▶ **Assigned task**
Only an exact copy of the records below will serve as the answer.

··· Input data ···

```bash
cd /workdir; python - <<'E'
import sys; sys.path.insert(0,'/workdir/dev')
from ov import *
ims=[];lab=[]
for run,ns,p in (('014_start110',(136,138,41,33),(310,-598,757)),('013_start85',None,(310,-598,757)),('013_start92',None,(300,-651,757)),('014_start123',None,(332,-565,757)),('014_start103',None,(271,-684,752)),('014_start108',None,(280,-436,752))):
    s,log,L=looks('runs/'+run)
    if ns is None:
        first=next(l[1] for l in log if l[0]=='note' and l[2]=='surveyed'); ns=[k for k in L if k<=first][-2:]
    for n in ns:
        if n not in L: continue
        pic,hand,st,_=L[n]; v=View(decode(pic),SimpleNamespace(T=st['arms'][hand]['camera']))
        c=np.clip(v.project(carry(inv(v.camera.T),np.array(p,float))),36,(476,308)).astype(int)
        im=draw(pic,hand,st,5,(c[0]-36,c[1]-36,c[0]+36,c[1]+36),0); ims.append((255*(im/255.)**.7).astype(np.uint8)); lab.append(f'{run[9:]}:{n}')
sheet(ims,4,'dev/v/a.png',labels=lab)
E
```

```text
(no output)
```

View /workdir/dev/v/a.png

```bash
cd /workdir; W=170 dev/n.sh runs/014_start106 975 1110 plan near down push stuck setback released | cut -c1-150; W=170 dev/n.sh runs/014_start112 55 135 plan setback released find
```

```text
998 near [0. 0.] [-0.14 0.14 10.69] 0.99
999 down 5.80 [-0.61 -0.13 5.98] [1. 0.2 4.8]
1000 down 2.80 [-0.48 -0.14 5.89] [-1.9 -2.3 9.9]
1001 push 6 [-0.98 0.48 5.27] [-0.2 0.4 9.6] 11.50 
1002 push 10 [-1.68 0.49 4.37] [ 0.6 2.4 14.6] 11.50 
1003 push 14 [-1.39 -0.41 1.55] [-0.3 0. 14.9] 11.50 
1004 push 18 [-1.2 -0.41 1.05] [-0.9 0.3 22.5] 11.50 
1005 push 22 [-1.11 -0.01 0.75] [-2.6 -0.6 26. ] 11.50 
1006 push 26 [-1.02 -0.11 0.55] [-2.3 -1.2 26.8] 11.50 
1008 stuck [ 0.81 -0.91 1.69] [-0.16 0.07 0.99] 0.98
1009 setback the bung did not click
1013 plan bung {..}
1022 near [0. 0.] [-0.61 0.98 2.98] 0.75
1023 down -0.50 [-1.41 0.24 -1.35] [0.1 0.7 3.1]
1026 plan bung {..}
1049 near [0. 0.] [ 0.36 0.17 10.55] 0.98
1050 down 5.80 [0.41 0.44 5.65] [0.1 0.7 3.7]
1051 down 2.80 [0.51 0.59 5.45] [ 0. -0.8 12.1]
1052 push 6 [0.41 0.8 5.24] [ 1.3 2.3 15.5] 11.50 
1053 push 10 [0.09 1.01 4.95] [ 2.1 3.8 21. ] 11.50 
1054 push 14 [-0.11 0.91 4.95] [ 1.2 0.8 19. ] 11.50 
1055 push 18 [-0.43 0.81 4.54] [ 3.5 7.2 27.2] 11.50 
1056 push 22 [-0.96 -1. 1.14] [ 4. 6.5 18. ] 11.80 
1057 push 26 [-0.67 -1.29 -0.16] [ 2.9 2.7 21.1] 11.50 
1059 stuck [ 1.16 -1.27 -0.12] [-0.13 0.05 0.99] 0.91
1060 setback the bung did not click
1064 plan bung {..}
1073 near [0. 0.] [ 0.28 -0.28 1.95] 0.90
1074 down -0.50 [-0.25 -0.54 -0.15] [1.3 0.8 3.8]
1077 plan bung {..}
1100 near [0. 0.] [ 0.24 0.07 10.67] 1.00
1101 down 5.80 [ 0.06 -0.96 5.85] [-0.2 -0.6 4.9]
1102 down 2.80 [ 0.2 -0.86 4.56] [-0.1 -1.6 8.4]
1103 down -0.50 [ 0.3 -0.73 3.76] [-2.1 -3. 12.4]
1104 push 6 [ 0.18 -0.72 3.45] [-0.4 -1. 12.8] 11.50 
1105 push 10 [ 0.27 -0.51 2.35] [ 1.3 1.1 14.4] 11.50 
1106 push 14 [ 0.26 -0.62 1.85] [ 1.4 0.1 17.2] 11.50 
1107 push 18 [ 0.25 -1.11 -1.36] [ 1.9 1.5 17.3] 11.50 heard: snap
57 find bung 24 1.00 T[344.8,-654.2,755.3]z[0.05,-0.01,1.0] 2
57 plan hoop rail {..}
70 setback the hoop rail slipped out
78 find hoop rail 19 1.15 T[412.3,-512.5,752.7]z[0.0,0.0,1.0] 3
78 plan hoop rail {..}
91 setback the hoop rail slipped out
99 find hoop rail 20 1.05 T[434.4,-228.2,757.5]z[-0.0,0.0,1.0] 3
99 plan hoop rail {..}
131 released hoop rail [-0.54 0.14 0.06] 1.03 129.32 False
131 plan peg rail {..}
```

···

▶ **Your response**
```bash
cd /workdir; python - <<'E'
import sys; sys.path.insert(0,'/workdir/dev')
from ov import *
ims=[];lab=[]
for run,ns,p in (('014_start110',(136,138,41,33),(310,-598,757)),('013_start85',None,(310,-598,757)),('013_start92',None,(300,-651,757)),('014_start123',None,(332,-565,757)),('014_start103',None,(271,-684,752)),('014_start108',None,(280,-436,752))):
    s,log,L=looks('runs/'+run)
    if ns is None:
        first=next(l[1] for l in log if l[0]=='note' and l[2]=='surveyed'); ns=[k for k in L if k<=first][-2:]
    for n in ns:
        if n not in L: continue
        pic,hand,st,_=L[n]; v=View(decode(pic),SimpleNamespace(T=st['arms'][hand]['camera']))
        c=np.clip(v.project(carry(inv(v.camera.T),np.array(p,float))),36,(476,308)).astype(int)
        im=draw(pic,hand,st,5,(c[0]-36,c[1]-36,c[0]+36,c[1]+36),0); ims.append((255*(im/255.)**.7).astype(np.uint8)); lab.append(f'{run[9:]}:{n}')
sheet(ims,4,'dev/v/a.png',labels=lab)
E
```

```text
(no output)
```

View /workdir/dev/v/a.png

```bash
cd /workdir; W=170 dev/n.sh runs/014_start106 975 1110 plan near down push stuck setback released | cut -c1-150; W=170 dev/n.sh runs/014_start112 55 135 plan setback released find
```

```text
998 near [0. 0.] [-0.14 0.14 10.69] 0.99
999 down 5.80 [-0.61 -0.13 5.98] [1. 0.2 4.8]
1000 down 2.80 [-0.48 -0.14 5.89] [-1.9 -2.3 9.9]
1001 push 6 [-0.98 0.48 5.27] [-0.2 0.4 9.6] 11.50 
1002 push 10 [-1.68 0.49 4.37] [ 0.6 2.4 14.6] 11.50 
1003 push 14 [-1.39 -0.41 1.55] [-0.3 0. 14.9] 11.50 
1004 push 18 [-1.2 -0.41 1.05] [-0.9 0.3 22.5] 11.50 
1005 push 22 [-1.11 -0.01 0.75] [-2.6 -0.6 26. ] 11.50 
1006 push 26 [-1.02 -0.11 0.55] [-2.3 -1.2 26.8] 11.50 
1008 stuck [ 0.81 -0.91 1.69] [-0.16 0.07 0.99] 0.98
1009 setback the bung did not click
1013 plan bung {..}
1022 near [0. 0.] [-0.61 0.98 2.98] 0.75
1023 down -0.50 [-1.41 0.24 -1.35] [0.1 0.7 3.1]
1026 plan bung {..}
1049 near [0. 0.] [ 0.36 0.17 10.55] 0.98
1050 down 5.80 [0.41 0.44 5.65] [0.1 0.7 3.7]
1051 down 2.80 [0.51 0.59 5.45] [ 0. -0.8 12.1]
1052 push 6 [0.41 0.8 5.24] [ 1.3 2.3 15.5] 11.50 
1053 push 10 [0.09 1.01 4.95] [ 2.1 3.8 21. ] 11.50 
1054 push 14 [-0.11 0.91 4.95] [ 1.2 0.8 19. ] 11.50 
1055 push 18 [-0.43 0.81 4.54] [ 3.5 7.2 27.2] 11.50 
1056 push 22 [-0.96 -1. 1.14] [ 4. 6.5 18. ] 11.80 
1057 push 26 [-0.67 -1.29 -0.16] [ 2.9 2.7 21.1] 11.50 
1059 stuck [ 1.16 -1.27 -0.12] [-0.13 0.05 0.99] 0.91
1060 setback the bung did not click
1064 plan bung {..}
1073 near [0. 0.] [ 0.28 -0.28 1.95] 0.90
1074 down -0.50 [-0.25 -0.54 -0.15] [1.3 0.8 3.8]
1077 plan bung {..}
1100 near [0. 0.] [ 0.24 0.07 10.67] 1.00
1101 down 5.80 [ 0.06 -0.96 5.85] [-0.2 -0.6 4.9]
1102 down 2.80 [ 0.2 -0.86 4.56] [-0.1 -1.6 8.4]
1103 down -0.50 [ 0.3 -0.73 3.76] [-2.1 -3. 12.4]
1104 push 6 [ 0.18 -0.72 3.45] [-0.4 -1. 12.8] 11.50 
1105 push 10 [ 0.27 -0.51 2.35] [ 1.3 1.1 14.4] 11.50 
1106 push 14 [ 0.26 -0.62 1.85] [ 1.4 0.1 17.2] 11.50 
1107 push 18 [ 0.25 -1.11 -1.36] [ 1.9 1.5 17.3] 11.50 heard: snap
57 find bung 24 1.00 T[344.8,-654.2,755.3]z[0.05,-0.01,1.0] 2
57 plan hoop rail {..}
70 setback the hoop rail slipped out
78 find hoop rail 19 1.15 T[412.3,-512.5,752.7]z[0.0,0.0,1.0] 3
78 plan hoop rail {..}
91 setback the hoop rail slipped out
99 find hoop rail 20 1.05 T[434.4,-228.2,757.5]z[-0.0,0.0,1.0] 3
99 plan hoop rail {..}
131 released hoop rail [-0.54 0.14 0.06] 1.03 129.32 False
131 plan peg rail {..}
```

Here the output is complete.